Your first bow

So, you’ve decided you want to get your first bow…

Whether you’re looking to get a compound or recurve bow, please do yourself a really big favour and DO NOT go to your nearest general sports store which happens to sell a bow or two.
A store that does not specialise in archery equipment will be unlikely to give you any advice that would be worth a pinch of salt and would only be interested in a sale.
Rather speak to your local archery club, or friends that have been doing archery for some time. Certain aspects of your bow need to be selected to suit you and all too often people are sold bows that are not appropriately configured and the hopeful archer gets disillusioned by the sport and gives it up, quite possibly just because they were sold an incorrect kit setup.
There are many choices in selecting archery kit, some of them are merely cosmetic and therefore easy enough, but some can be fairly technical and should not be undertaken by the inexperienced.

At our local club, when we get first-timers coming to try their hand at archery, we discourage them from purchasing a bow until they’ve decided they really do want to carry on with the sport.
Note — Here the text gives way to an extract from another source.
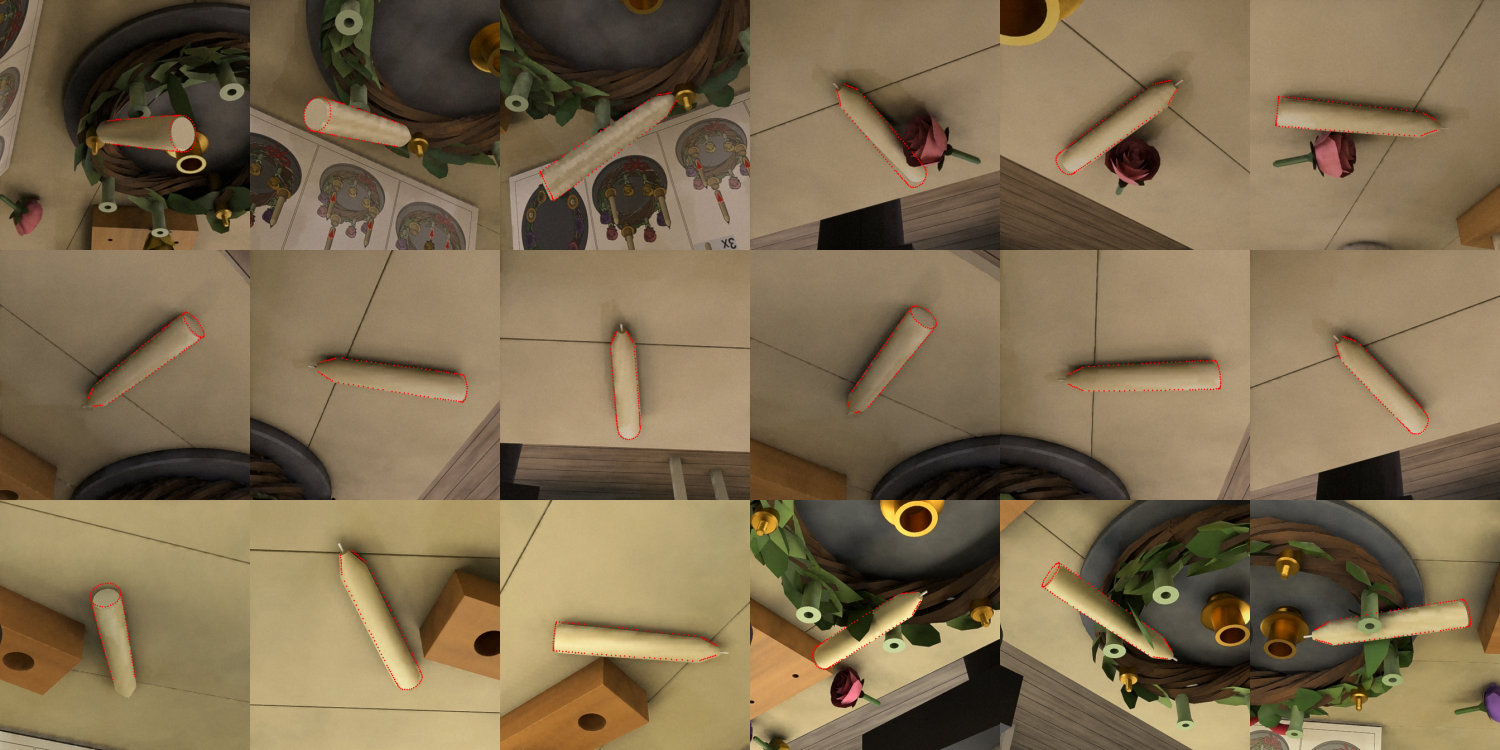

There are many who come for a few lessons and then realise that archery is not really for them. If they’d gone out and bought a bow they’d then have regretted spending all that money on something they’d no longer be using. Once a student has been coming to lessons for a few months and decides they’re going to continue with archery and would like to purchase their own bow, we assist them especially with the important choices like limb length and weight and therefore arrow selection.

We don’t stop there, just because the student has purchased their own equipment. We will assist with the bow setup and we encourage the students to continue coming for “coaching”, it’s not about trying to make more money off them, we just want them to “acclimatise” to their new kit as it’s typically quite a different feel to the club kit that they started on. Ultimately it’s up to them whether they still want to continue with instruction, but of course being a club member by then they can make use of the range at any time and practice on their own, which most tend to do.

To all those out there that think “archery is easy, just pull the string with an arrow, point it where you want it to go and let go”, I challenge you to find your local archery club or corporate event facility that offers “archery” and give it a go. You’ll discover that it’s not as easy as it’s made out to be (Hollywood be damned) and you may even discover that you actually enjoy it and want to try it again. If you do decide you’d possibly enjoy the sport and want to continue a while then ensure you find a proper archery club that offers at least semi-formal instruction, most corporate event facilities that claim to offer archery will seldom have instructors that will teach you to correct techniques, remember they’re there to offer a couple of hours of fun shooting some arrows, not to turn out competent archers…

It’s very important before you get your first bow, and once you have it, to familiarise yourself with the equipment used in archery, especially if you plan on shooting some tournaments, so that when other archers start talking in archery jargon you can follow and potentially take in some information or advice too.